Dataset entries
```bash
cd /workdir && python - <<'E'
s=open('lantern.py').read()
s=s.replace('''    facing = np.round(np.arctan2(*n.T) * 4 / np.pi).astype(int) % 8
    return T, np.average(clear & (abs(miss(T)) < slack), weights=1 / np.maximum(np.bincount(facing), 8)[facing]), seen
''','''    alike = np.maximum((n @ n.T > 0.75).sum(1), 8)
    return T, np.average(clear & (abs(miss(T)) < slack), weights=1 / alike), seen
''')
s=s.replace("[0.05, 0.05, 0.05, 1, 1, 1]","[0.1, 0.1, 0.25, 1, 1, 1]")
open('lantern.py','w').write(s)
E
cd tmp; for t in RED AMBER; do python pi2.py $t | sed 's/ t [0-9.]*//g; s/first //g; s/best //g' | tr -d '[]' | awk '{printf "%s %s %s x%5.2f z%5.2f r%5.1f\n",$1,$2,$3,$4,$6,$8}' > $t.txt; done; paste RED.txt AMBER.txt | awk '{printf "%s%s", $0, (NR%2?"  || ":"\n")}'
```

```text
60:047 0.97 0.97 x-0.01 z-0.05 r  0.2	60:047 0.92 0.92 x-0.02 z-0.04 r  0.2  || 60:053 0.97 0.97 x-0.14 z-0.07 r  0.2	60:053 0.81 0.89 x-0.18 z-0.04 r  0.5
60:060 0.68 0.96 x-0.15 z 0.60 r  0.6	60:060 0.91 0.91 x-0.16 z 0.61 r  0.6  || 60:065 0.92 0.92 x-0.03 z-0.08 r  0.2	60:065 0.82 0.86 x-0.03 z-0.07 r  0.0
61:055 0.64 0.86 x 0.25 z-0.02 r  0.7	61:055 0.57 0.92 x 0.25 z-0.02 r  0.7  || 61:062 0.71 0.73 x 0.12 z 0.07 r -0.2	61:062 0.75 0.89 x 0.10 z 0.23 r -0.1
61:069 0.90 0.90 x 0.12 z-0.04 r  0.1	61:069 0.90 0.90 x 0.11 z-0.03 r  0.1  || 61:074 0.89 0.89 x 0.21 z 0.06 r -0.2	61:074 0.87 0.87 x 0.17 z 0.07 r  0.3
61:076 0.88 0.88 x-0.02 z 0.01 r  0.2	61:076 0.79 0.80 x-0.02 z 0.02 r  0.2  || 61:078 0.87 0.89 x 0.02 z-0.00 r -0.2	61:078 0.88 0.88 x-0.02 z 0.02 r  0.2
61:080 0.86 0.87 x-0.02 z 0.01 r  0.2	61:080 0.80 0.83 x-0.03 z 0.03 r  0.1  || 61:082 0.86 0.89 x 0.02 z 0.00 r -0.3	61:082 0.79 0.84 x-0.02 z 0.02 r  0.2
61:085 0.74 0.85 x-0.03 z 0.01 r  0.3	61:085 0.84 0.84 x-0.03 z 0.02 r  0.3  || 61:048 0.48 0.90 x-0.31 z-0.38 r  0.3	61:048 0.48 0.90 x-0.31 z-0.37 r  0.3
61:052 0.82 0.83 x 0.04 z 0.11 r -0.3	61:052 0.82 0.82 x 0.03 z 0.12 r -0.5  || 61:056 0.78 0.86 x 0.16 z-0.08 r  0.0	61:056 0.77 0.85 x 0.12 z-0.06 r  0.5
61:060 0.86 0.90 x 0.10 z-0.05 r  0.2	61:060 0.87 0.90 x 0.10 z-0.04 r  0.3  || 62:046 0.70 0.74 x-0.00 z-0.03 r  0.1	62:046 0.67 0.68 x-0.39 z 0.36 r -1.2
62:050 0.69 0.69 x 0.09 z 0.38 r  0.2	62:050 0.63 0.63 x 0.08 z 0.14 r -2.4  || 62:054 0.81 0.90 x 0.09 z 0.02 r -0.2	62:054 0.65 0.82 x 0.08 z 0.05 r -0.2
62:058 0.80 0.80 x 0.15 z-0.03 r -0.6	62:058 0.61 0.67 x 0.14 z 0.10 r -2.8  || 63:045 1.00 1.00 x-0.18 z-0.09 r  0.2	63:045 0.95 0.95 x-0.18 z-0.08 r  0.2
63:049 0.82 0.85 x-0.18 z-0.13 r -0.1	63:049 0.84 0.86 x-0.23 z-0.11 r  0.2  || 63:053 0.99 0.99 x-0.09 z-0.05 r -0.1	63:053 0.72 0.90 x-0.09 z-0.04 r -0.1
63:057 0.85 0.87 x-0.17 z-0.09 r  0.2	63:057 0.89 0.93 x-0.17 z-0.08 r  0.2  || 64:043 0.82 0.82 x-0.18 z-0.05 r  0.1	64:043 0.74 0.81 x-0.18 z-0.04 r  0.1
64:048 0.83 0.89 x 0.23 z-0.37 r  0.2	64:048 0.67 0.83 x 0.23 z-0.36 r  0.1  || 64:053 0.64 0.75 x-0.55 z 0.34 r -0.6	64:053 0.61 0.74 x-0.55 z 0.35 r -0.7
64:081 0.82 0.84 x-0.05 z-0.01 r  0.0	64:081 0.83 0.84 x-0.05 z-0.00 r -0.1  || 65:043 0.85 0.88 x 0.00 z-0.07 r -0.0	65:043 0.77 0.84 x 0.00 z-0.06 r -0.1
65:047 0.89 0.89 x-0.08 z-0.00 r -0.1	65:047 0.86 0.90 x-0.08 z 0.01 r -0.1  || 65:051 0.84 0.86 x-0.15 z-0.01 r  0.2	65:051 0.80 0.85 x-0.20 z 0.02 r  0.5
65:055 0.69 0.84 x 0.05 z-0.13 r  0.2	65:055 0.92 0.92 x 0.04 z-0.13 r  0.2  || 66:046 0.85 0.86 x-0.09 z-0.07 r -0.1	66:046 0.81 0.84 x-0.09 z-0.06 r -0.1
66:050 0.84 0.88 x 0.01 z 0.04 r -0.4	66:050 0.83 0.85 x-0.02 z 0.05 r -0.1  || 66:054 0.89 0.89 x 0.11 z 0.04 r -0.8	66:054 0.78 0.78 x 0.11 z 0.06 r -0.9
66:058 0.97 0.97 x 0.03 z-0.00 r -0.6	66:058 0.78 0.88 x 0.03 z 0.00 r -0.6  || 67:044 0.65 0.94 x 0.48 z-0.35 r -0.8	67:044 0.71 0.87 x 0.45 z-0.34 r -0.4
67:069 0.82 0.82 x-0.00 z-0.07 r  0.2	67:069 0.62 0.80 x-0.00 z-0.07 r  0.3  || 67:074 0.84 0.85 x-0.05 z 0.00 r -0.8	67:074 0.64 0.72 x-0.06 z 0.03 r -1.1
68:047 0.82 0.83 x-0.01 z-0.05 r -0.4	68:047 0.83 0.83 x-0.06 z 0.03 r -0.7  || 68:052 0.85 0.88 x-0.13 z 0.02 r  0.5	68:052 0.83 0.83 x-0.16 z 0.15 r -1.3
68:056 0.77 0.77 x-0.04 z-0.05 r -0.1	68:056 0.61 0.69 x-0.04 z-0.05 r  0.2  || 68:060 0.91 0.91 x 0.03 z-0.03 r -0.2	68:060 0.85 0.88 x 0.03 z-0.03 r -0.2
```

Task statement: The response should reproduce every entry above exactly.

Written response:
```bash
cd /workdir && python - <<'E'
s=open('lantern.py').read()
s=s.replace('''    facing = np.round(np.arctan2(*n.T) * 4 / np.pi).astype(int) % 8
    return T, np.average(clear & (abs(miss(T)) < slack), weights=1 / np.maximum(np.bincount(facing), 8)[facing]), seen
''','''    alike = np.maximum((n @ n.T > 0.75).sum(1), 8)
    return T, np.average(clear & (abs(miss(T)) < slack), weights=1 / alike), seen
''')
s=s.replace("[0.05, 0.05, 0.05, 1, 1, 1]","[0.1, 0.1, 0.25, 1, 1, 1]")
open('lantern.py','w').write(s)
E
cd tmp; for t in RED AMBER; do python pi2.py $t | sed 's/ t [0-9.]*//g; s/first //g; s/best //g' | tr -d '[]' | awk '{printf "%s %s %s x%5.2f z%5.2f r%5.1f\n",$1,$2,$3,$4,$6,$8}' > $t.txt; done; paste RED.txt AMBER.txt | awk '{printf "%s%s", $0, (NR%2?"  || ":"\n")}'
```

```text
60:047 0.97 0.97 x-0.01 z-0.05 r  0.2	60:047 0.92 0.92 x-0.02 z-0.04 r  0.2  || 60:053 0.97 0.97 x-0.14 z-0.07 r  0.2	60:053 0.81 0.89 x-0.18 z-0.04 r  0.5
60:060 0.68 0.96 x-0.15 z 0.60 r  0.6	60:060 0.91 0.91 x-0.16 z 0.61 r  0.6  || 60:065 0.92 0.92 x-0.03 z-0.08 r  0.2	60:065 0.82 0.86 x-0.03 z-0.07 r  0.0
61:055 0.64 0.86 x 0.25 z-0.02 r  0.7	61:055 0.57 0.92 x 0.25 z-0.02 r  0.7  || 61:062 0.71 0.73 x 0.12 z 0.07 r -0.2	61:062 0.75 0.89 x 0.10 z 0.23 r -0.1
61:069 0.90 0.90 x 0.12 z-0.04 r  0.1	61:069 0.90 0.90 x 0.11 z-0.03 r  0.1  || 61:074 0.89 0.89 x 0.21 z 0.06 r -0.2	61:074 0.87 0.87 x 0.17 z 0.07 r  0.3
61:076 0.88 0.88 x-0.02 z 0.01 r  0.2	61:076 0.79 0.80 x-0.02 z 0.02 r  0.2  || 61:078 0.87 0.89 x 0.02 z-0.00 r -0.2	61:078 0.88 0.88 x-0.02 z 0.02 r  0.2
61:080 0.86 0.87 x-0.02 z 0.01 r  0.2	61:080 0.80 0.83 x-0.03 z 0.03 r  0.1  || 61:082 0.86 0.89 x 0.02 z 0.00 r -0.3	61:082 0.79 0.84 x-0.02 z 0.02 r  0.2
61:085 0.74 0.85 x-0.03 z 0.01 r  0.3	61:085 0.84 0.84 x-0.03 z 0.02 r  0.3  || 61:048 0.48 0.90 x-0.31 z-0.38 r  0.3	61:048 0.48 0.90 x-0.31 z-0.37 r  0.3
61:052 0.82 0.83 x 0.04 z 0.11 r -0.3	61:052 0.82 0.82 x 0.03 z 0.12 r -0.5  || 61:056 0.78 0.86 x 0.16 z-0.08 r  0.0	61:056 0.77 0.85 x 0.12 z-0.06 r  0.5
61:060 0.86 0.90 x 0.10 z-0.05 r  0.2	61:060 0.87 0.90 x 0.10 z-0.04 r  0.3  || 62:046 0.70 0.74 x-0.00 z-0.03 r  0.1	62:046 0.67 0.68 x-0.39 z 0.36 r -1.2
62:050 0.69 0.69 x 0.09 z 0.38 r  0.2	62:050 0.63 0.63 x 0.08 z 0.14 r -2.4  || 62:054 0.81 0.90 x 0.09 z 0.02 r -0.2	62:054 0.65 0.82 x 0.08 z 0.05 r -0.2
62:058 0.80 0.80 x 0.15 z-0.03 r -0.6	62:058 0.61 0.67 x 0.14 z 0.10 r -2.8  || 63:045 1.00 1.00 x-0.18 z-0.09 r  0.2	63:045 0.95 0.95 x-0.18 z-0.08 r  0.2
63:049 0.82 0.85 x-0.18 z-0.13 r -0.1	63:049 0.84 0.86 x-0.23 z-0.11 r  0.2  || 63:053 0.99 0.99 x-0.09 z-0.05 r -0.1	63:053 0.72 0.90 x-0.09 z-0.04 r -0.1
63:057 0.85 0.87 x-0.17 z-0.09 r  0.2	63:057 0.89 0.93 x-0.17 z-0.08 r  0.2  || 64:043 0.82 0.82 x-0.18 z-0.05 r  0.1	64:043 0.74 0.81 x-0.18 z-0.04 r  0.1
64:048 0.83 0.89 x 0.23 z-0.37 r  0.2	64:048 0.67 0.83 x 0.23 z-0.36 r  0.1  || 64:053 0.64 0.75 x-0.55 z 0.34 r -0.6	64:053 0.61 0.74 x-0.55 z 0.35 r -0.7
64:081 0.82 0.84 x-0.05 z-0.01 r  0.0	64:081 0.83 0.84 x-0.05 z-0.00 r -0.1  || 65:043 0.85 0.88 x 0.00 z-0.07 r -0.0	65:043 0.77 0.84 x 0.00 z-0.06 r -0.1
65:047 0.89 0.89 x-0.08 z-0.00 r -0.1	65:047 0.86 0.90 x-0.08 z 0.01 r -0.1  || 65:051 0.84 0.86 x-0.15 z-0.01 r  0.2	65:051 0.80 0.85 x-0.20 z 0.02 r  0.5
65:055 0.69 0.84 x 0.05 z-0.13 r  0.2	65:055 0.92 0.92 x 0.04 z-0.13 r  0.2  || 66:046 0.85 0.86 x-0.09 z-0.07 r -0.1	66:046 0.81 0.84 x-0.09 z-0.06 r -0.1
66:050 0.84 0.88 x 0.01 z 0.04 r -0.4	66:050 0.83 0.85 x-0.02 z 0.05 r -0.1  || 66:054 0.89 0.89 x 0.11 z 0.04 r -0.8	66:054 0.78 0.78 x 0.11 z 0.06 r -0.9
66:058 0.97 0.97 x 0.03 z-0.00 r -0.6	66:058 0.78 0.88 x 0.03 z 0.00 r -0.6  || 67:044 0.65 0.94 x 0.48 z-0.35 r -0.8	67:044 0.71 0.87 x 0.45 z-0.34 r -0.4
67:069 0.82 0.82 x-0.00 z-0.07 r  0.2	67:069 0.62 0.80 x-0.00 z-0.07 r  0.3  || 67:074 0.84 0.85 x-0.05 z 0.00 r -0.8	67:074 0.64 0.72 x-0.06 z 0.03 r -1.1
68:047 0.82 0.83 x-0.01 z-0.05 r -0.4	68:047 0.83 0.83 x-0.06 z 0.03 r -0.7  || 68:052 0.85 0.88 x-0.13 z 0.02 r  0.5	68:052 0.83 0.83 x-0.16 z 0.15 r -1.3
68:056 0.77 0.77 x-0.04 z-0.05 r -0.1	68:056 0.61 0.69 x-0.04 z-0.05 r  0.2  || 68:060 0.91 0.91 x 0.03 z-0.03 r -0.2	68:060 0.85 0.88 x 0.03 z-0.03 r -0.2
```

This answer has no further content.